A similar feeling of uncanniness hovers around young Francois Grimbert as he grows up in Paris in the 1950s. Played as a young boy by Valentin Vigourt and as an adolescent by Quentin Dubuis, Francois is the skinny, sickly son of two marvelously athletic parents.

For a while, he dreams up a stronger, fitter, more charismatic older brother to compensate for his own feelings of inadequacy. Only gradually does he learn that such a sibling — a half-brother named Simon, the apple of his father’s eye — really existed.

Simon, then, is the big secret: a double, a precursor and an alternate self for Francois. But the discovery of this lost brother opens the door for further revelations and deeper enigmas. Francois knows that his mother and father, Tania (Cecile de France) and Maxime (Patrick Bruel), met sometime around the war, and he imagines their courtship and early marriage as a romantic idyll in the shadow of atrocities nobody much talks about anymore.

Instead, he learns from their friend and neighbor Louise (Julie Depardieu) that Maxime and Tania and their families were terribly damaged by the terror and bigotry that overran Europe in the 1930s and ’40s.

To describe A Secret as a Holocaust movie would be accurate, but misleading. Its chronology is complex and elusive. It shifts from the immediate postwar years into the 1980s, when Francois is played by Mathieu Amalric, and the images are drained of color, and then back into the anxiety and panic of impending and actual war. In those days Maxime spelled his last name Grinberg, he was married to a woman named Hannah (Ludivine Sagnier) and the two of them occupied the stolid center of a large and complicated extended Jewish family.

That family, as it heads toward catastrophe, is as much the setting of the story as its subject, and their fate as Jews under Nazi occupation is entangled in murky, sticky domestic issues of jealousy, betrayal and desire.

What is most impressive about A Secret is the way Miller artfully and gently gestures toward such enormous themes without spelling them out.
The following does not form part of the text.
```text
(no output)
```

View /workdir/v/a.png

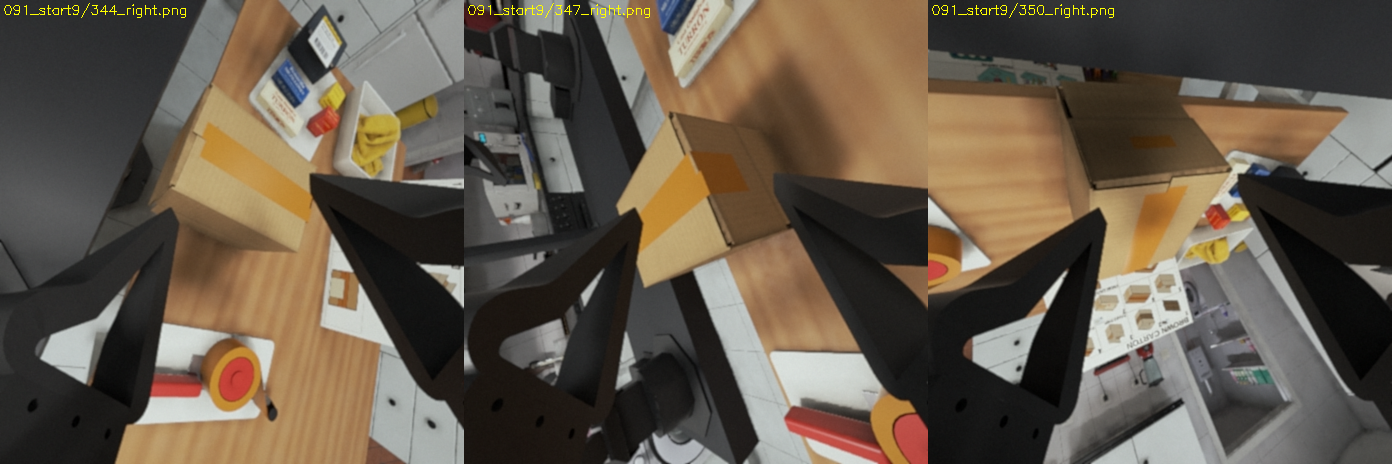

Nearly every melodramatic impulse has been suppressed in favor of a calm precision.

The middle of the film is a perfect novella of confused passion and ethical struggle, a love triangle beautifully acted by Sagnier, Bruel and De France.

Tania, a former model and an expert diver, seems not only like a perfect match for Maxime, a gymnast and wrestler, but also an embodiment of the Aryan ideal celebrated at the Berlin Olympics. She and Maxime, who puffs up with French patriotism, seem to be in flight not only from the Nazis and their spouses, but also from the inconvenient fact of their Jewishness.

A Secret, based on the writing of their affectionate and loyal son, does not criticize them. Rather, the film endows them, and everyone around them, with a dense and exquisite humanity, so that their story is freed from the pressure of making a point or teaching a lesson. Instead, terrible decisions and difficult emotions are laid bare, even as the most profound secrets of history and of family life are respected.

****A Secret

Starring: Cecile de France, Patrick Bruel, Ludivine Sagnier, Julie Depardieu, Orlando Nicoletti, Valentin Vigourt, Quentin Dubuis, Mathieu Amalric. In French with English subtitles.

Rated: Not rated, contains adult themes.